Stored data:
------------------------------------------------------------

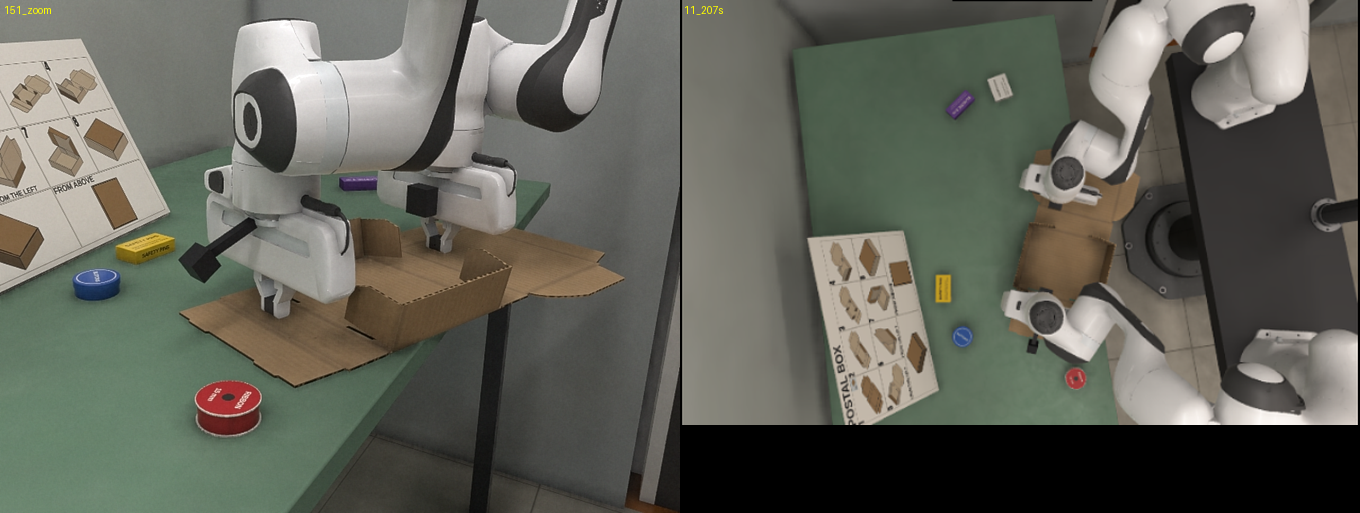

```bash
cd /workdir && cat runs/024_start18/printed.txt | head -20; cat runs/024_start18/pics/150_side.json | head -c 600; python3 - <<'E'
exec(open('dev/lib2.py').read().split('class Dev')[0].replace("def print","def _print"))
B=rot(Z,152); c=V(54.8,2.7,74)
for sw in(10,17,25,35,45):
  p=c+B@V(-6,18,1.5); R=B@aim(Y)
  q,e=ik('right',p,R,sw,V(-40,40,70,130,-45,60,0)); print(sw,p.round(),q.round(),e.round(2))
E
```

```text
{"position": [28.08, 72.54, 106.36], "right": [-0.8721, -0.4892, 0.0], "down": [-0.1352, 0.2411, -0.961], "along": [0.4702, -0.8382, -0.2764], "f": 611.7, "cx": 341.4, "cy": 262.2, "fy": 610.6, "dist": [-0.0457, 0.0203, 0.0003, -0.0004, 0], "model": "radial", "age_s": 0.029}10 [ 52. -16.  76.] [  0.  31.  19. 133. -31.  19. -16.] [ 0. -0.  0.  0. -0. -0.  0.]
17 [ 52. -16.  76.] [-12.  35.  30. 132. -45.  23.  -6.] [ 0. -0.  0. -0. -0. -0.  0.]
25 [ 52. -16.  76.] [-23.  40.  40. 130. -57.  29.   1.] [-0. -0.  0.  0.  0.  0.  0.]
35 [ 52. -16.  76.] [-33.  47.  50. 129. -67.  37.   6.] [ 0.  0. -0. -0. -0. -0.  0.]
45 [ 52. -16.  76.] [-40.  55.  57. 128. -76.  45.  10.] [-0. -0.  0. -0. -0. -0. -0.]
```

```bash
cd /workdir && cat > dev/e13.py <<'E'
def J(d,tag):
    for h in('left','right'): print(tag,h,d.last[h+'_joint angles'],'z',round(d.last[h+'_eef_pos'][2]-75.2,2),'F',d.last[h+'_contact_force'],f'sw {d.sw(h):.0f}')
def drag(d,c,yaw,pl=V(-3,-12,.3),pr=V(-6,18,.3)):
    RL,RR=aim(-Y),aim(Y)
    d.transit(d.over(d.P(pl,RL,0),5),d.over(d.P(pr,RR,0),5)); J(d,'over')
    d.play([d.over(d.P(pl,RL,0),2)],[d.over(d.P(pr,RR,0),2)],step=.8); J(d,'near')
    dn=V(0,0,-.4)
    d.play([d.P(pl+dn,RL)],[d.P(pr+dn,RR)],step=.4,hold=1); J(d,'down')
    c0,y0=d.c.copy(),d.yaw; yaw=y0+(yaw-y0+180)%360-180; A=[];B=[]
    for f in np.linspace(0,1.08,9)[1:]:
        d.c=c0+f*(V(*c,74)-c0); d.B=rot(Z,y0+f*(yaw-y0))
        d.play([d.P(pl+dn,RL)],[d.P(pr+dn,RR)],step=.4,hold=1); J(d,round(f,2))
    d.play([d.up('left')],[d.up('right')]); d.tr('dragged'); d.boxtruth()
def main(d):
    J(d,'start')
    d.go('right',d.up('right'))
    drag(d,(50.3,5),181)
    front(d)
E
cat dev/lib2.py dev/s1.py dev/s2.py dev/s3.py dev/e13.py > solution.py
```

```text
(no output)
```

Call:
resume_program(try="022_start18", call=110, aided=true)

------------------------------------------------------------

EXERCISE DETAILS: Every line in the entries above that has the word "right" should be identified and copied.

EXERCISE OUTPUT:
  q,e=ik('right',p,R,sw,V(-40,40,70,130,-45,60,0)); print(sw,p.round(),q.round(),e.round(2))
{"position": [28.08, 72.54, 106.36], "right": [-0.8721, -0.4892, 0.0], "down": [-0.1352, 0.2411, -0.961], "along": [0.4702, -0.8382, -0.2764], "f": 611.7, "cx": 341.4, "cy": 262.2, "fy": 610.6, "dist": [-0.0457, 0.0203, 0.0003, -0.0004, 0], "model": "radial", "age_s": 0.029}10 [ 52. -16.  76.] [  0.  31.  19. 133. -31.  19. -16.] [ 0. -0.  0.  0. -0. -0.  0.]
    for h in('left','right'): print(tag,h,d.last[h+'_joint angles'],'z',round(d.last[h+'_eef_pos'][2]-75.2,2),'F',d.last[h+'_contact_force'],f'sw {d.sw(h):.0f}')
    d.play([d.up('left')],[d.up('right')]); d.tr('dragged'); d.boxtruth()
    d.go('right',d.up('right'))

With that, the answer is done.